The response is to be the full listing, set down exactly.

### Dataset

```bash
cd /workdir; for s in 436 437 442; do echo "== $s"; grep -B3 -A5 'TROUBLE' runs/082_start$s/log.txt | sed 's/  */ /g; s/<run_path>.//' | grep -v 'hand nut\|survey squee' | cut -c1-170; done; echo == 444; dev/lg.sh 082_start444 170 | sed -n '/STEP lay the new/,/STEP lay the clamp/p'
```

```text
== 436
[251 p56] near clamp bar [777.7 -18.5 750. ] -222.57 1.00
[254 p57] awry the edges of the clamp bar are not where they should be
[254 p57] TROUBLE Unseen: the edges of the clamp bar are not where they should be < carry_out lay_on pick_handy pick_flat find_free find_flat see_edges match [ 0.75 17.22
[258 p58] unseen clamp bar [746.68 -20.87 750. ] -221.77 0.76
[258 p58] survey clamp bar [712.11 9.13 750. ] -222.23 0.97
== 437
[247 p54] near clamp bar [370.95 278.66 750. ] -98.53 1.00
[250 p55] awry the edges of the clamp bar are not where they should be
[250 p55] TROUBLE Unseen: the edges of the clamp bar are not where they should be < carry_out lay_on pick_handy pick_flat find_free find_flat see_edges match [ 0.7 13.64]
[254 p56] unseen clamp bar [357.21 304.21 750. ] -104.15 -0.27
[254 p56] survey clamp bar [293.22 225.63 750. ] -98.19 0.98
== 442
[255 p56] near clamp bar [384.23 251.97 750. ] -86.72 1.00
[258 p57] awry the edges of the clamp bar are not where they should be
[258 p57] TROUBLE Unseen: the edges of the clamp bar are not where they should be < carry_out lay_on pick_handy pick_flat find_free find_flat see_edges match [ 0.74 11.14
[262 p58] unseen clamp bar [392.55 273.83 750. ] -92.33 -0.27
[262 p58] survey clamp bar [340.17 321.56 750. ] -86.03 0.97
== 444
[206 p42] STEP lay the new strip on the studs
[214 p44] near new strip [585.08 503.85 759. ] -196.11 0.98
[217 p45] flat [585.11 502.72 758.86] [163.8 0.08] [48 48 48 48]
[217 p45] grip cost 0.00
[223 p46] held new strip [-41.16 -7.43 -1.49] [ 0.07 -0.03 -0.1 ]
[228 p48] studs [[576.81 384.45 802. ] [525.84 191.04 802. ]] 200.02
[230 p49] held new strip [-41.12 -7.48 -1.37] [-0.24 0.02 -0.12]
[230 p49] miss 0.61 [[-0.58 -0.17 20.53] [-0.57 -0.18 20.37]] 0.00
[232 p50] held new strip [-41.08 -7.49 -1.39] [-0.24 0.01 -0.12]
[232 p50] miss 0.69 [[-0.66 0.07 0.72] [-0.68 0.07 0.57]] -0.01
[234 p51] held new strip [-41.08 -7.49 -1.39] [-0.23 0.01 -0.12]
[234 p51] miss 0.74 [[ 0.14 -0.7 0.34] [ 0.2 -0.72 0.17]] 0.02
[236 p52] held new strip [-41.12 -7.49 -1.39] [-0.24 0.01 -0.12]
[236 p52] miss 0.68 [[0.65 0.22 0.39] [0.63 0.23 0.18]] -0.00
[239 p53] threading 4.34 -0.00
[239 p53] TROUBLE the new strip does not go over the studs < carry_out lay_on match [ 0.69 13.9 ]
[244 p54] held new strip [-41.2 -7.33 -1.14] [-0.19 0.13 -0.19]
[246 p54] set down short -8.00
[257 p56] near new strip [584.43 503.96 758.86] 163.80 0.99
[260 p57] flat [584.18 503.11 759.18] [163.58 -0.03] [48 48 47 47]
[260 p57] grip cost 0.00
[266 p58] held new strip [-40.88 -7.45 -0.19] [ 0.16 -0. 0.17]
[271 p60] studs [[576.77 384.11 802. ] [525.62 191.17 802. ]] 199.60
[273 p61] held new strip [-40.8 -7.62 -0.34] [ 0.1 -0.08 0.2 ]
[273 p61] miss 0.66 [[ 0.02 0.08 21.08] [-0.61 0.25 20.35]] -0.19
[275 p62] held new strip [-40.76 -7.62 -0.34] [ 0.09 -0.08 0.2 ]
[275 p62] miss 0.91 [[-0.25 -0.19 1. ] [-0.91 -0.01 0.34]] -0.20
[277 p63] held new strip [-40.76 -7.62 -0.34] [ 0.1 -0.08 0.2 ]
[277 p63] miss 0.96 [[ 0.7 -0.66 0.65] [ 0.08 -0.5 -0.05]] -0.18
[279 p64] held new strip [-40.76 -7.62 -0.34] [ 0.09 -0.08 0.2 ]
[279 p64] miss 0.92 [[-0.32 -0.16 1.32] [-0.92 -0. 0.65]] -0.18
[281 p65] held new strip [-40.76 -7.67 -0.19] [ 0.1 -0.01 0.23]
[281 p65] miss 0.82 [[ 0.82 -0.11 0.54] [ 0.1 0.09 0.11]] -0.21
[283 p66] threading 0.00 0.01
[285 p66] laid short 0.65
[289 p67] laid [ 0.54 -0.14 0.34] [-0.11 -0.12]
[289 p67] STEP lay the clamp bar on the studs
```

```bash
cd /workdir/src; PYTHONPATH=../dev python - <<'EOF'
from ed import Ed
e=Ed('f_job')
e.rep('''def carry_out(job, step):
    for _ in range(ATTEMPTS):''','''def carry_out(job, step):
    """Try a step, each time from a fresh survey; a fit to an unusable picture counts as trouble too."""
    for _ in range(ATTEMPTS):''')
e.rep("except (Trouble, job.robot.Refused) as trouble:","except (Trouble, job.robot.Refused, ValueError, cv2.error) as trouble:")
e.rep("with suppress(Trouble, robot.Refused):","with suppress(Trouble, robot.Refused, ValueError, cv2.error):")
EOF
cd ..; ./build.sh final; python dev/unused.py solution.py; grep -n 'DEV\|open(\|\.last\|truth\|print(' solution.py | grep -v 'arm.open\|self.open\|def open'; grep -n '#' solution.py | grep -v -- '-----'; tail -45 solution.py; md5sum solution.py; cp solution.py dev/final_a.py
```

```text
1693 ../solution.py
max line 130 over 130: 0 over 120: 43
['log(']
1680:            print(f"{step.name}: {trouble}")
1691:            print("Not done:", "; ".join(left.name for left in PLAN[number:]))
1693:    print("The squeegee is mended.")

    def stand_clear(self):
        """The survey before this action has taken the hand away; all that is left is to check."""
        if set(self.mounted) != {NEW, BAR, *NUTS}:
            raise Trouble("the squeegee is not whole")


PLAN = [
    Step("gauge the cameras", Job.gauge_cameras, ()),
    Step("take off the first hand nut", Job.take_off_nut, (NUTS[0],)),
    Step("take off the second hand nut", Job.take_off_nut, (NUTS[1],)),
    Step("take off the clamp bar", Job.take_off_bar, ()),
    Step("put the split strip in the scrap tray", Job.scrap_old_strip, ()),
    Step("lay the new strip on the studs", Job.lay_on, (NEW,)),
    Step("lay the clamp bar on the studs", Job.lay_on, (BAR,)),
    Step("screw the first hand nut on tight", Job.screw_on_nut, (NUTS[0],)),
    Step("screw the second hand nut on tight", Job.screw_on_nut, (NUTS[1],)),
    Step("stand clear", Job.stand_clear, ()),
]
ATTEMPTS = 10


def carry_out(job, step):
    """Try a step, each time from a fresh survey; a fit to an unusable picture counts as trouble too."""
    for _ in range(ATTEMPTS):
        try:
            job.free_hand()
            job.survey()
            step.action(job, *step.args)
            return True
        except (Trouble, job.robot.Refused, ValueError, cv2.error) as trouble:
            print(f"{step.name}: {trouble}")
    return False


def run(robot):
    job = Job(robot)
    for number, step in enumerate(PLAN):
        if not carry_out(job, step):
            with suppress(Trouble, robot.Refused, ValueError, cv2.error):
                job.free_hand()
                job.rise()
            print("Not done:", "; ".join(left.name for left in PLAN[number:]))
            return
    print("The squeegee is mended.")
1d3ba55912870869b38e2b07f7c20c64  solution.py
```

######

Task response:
```bash
cd /workdir; for s in 436 437 442; do echo "== $s"; grep -B3 -A5 'TROUBLE' runs/082_start$s/log.txt | sed 's/  */ /g; s/<run_path>.//' | grep -v 'hand nut\|survey squee' | cut -c1-170; done; echo == 444; dev/lg.sh 082_start444 170 | sed -n '/STEP lay the new/,/STEP lay the clamp/p'
```

```text
== 436
[251 p56] near clamp bar [777.7 -18.5 750. ] -222.57 1.00
[254 p57] awry the edges of the clamp bar are not where they should be
[254 p57] TROUBLE Unseen: the edges of the clamp bar are not where they should be < carry_out lay_on pick_handy pick_flat find_free find_flat see_edges match [ 0.75 17.22
[258 p58] unseen clamp bar [746.68 -20.87 750. ] -221.77 0.76
[258 p58] survey clamp bar [712.11 9.13 750. ] -222.23 0.97
== 437
[247 p54] near clamp bar [370.95 278.66 750. ] -98.53 1.00
[250 p55] awry the edges of the clamp bar are not where they should be
[250 p55] TROUBLE Unseen: the edges of the clamp bar are not where they should be < carry_out lay_on pick_handy pick_flat find_free find_flat see_edges match [ 0.7 13.64]
[254 p56] unseen clamp bar [357.21 304.21 750. ] -104.15 -0.27
[254 p56] survey clamp bar [293.22 225.63 750. ] -98.19 0.98
== 442
[255 p56] near clamp bar [384.23 251.97 750. ] -86.72 1.00
[258 p57] awry the edges of the clamp bar are not where they should be
[258 p57] TROUBLE Unseen: the edges of the clamp bar are not where they should be < carry_out lay_on pick_handy pick_flat find_free find_flat see_edges match [ 0.74 11.14
[262 p58] unseen clamp bar [392.55 273.83 750. ] -92.33 -0.27
[262 p58] survey clamp bar [340.17 321.56 750. ] -86.03 0.97
== 444
[206 p42] STEP lay the new strip on the studs
[214 p44] near new strip [585.08 503.85 759. ] -196.11 0.98
[217 p45] flat [585.11 502.72 758.86] [163.8 0.08] [48 48 48 48]
[217 p45] grip cost 0.00
[223 p46] held new strip [-41.16 -7.43 -1.49] [ 0.07 -0.03 -0.1 ]
[228 p48] studs [[576.81 384.45 802. ] [525.84 191.04 802. ]] 200.02
[230 p49] held new strip [-41.12 -7.48 -1.37] [-0.24 0.02 -0.12]
[230 p49] miss 0.61 [[-0.58 -0.17 20.53] [-0.57 -0.18 20.37]] 0.00
[232 p50] held new strip [-41.08 -7.49 -1.39] [-0.24 0.01 -0.12]
[232 p50] miss 0.69 [[-0.66 0.07 0.72] [-0.68 0.07 0.57]] -0.01
[234 p51] held new strip [-41.08 -7.49 -1.39] [-0.23 0.01 -0.12]
[234 p51] miss 0.74 [[ 0.14 -0.7 0.34] [ 0.2 -0.72 0.17]] 0.02
[236 p52] held new strip [-41.12 -7.49 -1.39] [-0.24 0.01 -0.12]
[236 p52] miss 0.68 [[0.65 0.22 0.39] [0.63 0.23 0.18]] -0.00
[239 p53] threading 4.34 -0.00
[239 p53] TROUBLE the new strip does not go over the studs < carry_out lay_on match [ 0.69 13.9 ]
[244 p54] held new strip [-41.2 -7.33 -1.14] [-0.19 0.13 -0.19]
[246 p54] set down short -8.00
[257 p56] near new strip [584.43 503.96 758.86] 163.80 0.99
[260 p57] flat [584.18 503.11 759.18] [163.58 -0.03] [48 48 47 47]
[260 p57] grip cost 0.00
[266 p58] held new strip [-40.88 -7.45 -0.19] [ 0.16 -0. 0.17]
[271 p60] studs [[576.77 384.11 802. ] [525.62 191.17 802. ]] 199.60
[273 p61] held new strip [-40.8 -7.62 -0.34] [ 0.1 -0.08 0.2 ]
[273 p61] miss 0.66 [[ 0.02 0.08 21.08] [-0.61 0.25 20.35]] -0.19
[275 p62] held new strip [-40.76 -7.62 -0.34] [ 0.09 -0.08 0.2 ]
[275 p62] miss 0.91 [[-0.25 -0.19 1. ] [-0.91 -0.01 0.34]] -0.20
[277 p63] held new strip [-40.76 -7.62 -0.34] [ 0.1 -0.08 0.2 ]
[277 p63] miss 0.96 [[ 0.7 -0.66 0.65] [ 0.08 -0.5 -0.05]] -0.18
[279 p64] held new strip [-40.76 -7.62 -0.34] [ 0.09 -0.08 0.2 ]
[279 p64] miss 0.92 [[-0.32 -0.16 1.32] [-0.92 -0. 0.65]] -0.18
[281 p65] held new strip [-40.76 -7.67 -0.19] [ 0.1 -0.01 0.23]
[281 p65] miss 0.82 [[ 0.82 -0.11 0.54] [ 0.1 0.09 0.11]] -0.21
[283 p66] threading 0.00 0.01
[285 p66] laid short 0.65
[289 p67] laid [ 0.54 -0.14 0.34] [-0.11 -0.12]
[289 p67] STEP lay the clamp bar on the studs
```

```bash
cd /workdir/src; PYTHONPATH=../dev python - <<'EOF'
from ed import Ed
e=Ed('f_job')
e.rep('''def carry_out(job, step):
    for _ in range(ATTEMPTS):''','''def carry_out(job, step):
    """Try a step, each time from a fresh survey; a fit to an unusable picture counts as trouble too."""
    for _ in range(ATTEMPTS):''')
e.rep("except (Trouble, job.robot.Refused) as trouble:","except (Trouble, job.robot.Refused, ValueError, cv2.error) as trouble:")
e.rep("with suppress(Trouble, robot.Refused):","with suppress(Trouble, robot.Refused, ValueError, cv2.error):")
EOF
cd ..; ./build.sh final; python dev/unused.py solution.py; grep -n 'DEV\|open(\|\.last\|truth\|print(' solution.py | grep -v 'arm.open\|self.open\|def open'; grep -n '#' solution.py | grep -v -- '-----'; tail -45 solution.py; md5sum solution.py; cp solution.py dev/final_a.py
```

```text
1693 ../solution.py
max line 130 over 130: 0 over 120: 43
['log(']
1680:            print(f"{step.name}: {trouble}")
1691:            print("Not done:", "; ".join(left.name for left in PLAN[number:]))
1693:    print("The squeegee is mended.")

    def stand_clear(self):
        """The survey before this action has taken the hand away; all that is left is to check."""
        if set(self.mounted) != {NEW, BAR, *NUTS}:
            raise Trouble("the squeegee is not whole")


PLAN = [
    Step("gauge the cameras", Job.gauge_cameras, ()),
    Step("take off the first hand nut", Job.take_off_nut, (NUTS[0],)),
    Step("take off the second hand nut", Job.take_off_nut, (NUTS[1],)),
    Step("take off the clamp bar", Job.take_off_bar, ()),
    Step("put the split strip in the scrap tray", Job.scrap_old_strip, ()),
    Step("lay the new strip on the studs", Job.lay_on, (NEW,)),
    Step("lay the clamp bar on the studs", Job.lay_on, (BAR,)),
    Step("screw the first hand nut on tight", Job.screw_on_nut, (NUTS[0],)),
    Step("screw the second hand nut on tight", Job.screw_on_nut, (NUTS[1],)),
    Step("stand clear", Job.stand_clear, ()),
]
ATTEMPTS = 10


def carry_out(job, step):
    """Try a step, each time from a fresh survey; a fit to an unusable picture counts as trouble too."""
    for _ in range(ATTEMPTS):
        try:
            job.free_hand()
            job.survey()
            step.action(job, *step.args)
            return True
        except (Trouble, job.robot.Refused, ValueError, cv2.error) as trouble:
            print(f"{step.name}: {trouble}")
    return False


def run(robot):
    job = Job(robot)
    for number, step in enumerate(PLAN):
        if not carry_out(job, step):
            with suppress(Trouble, robot.Refused, ValueError, cv2.error):
                job.free_hand()
                job.rise()
            print("Not done:", "; ".join(left.name for left in PLAN[number:]))
            return
    print("The squeegee is mended.")
1d3ba55912870869b38e2b07f7c20c64  solution.py
```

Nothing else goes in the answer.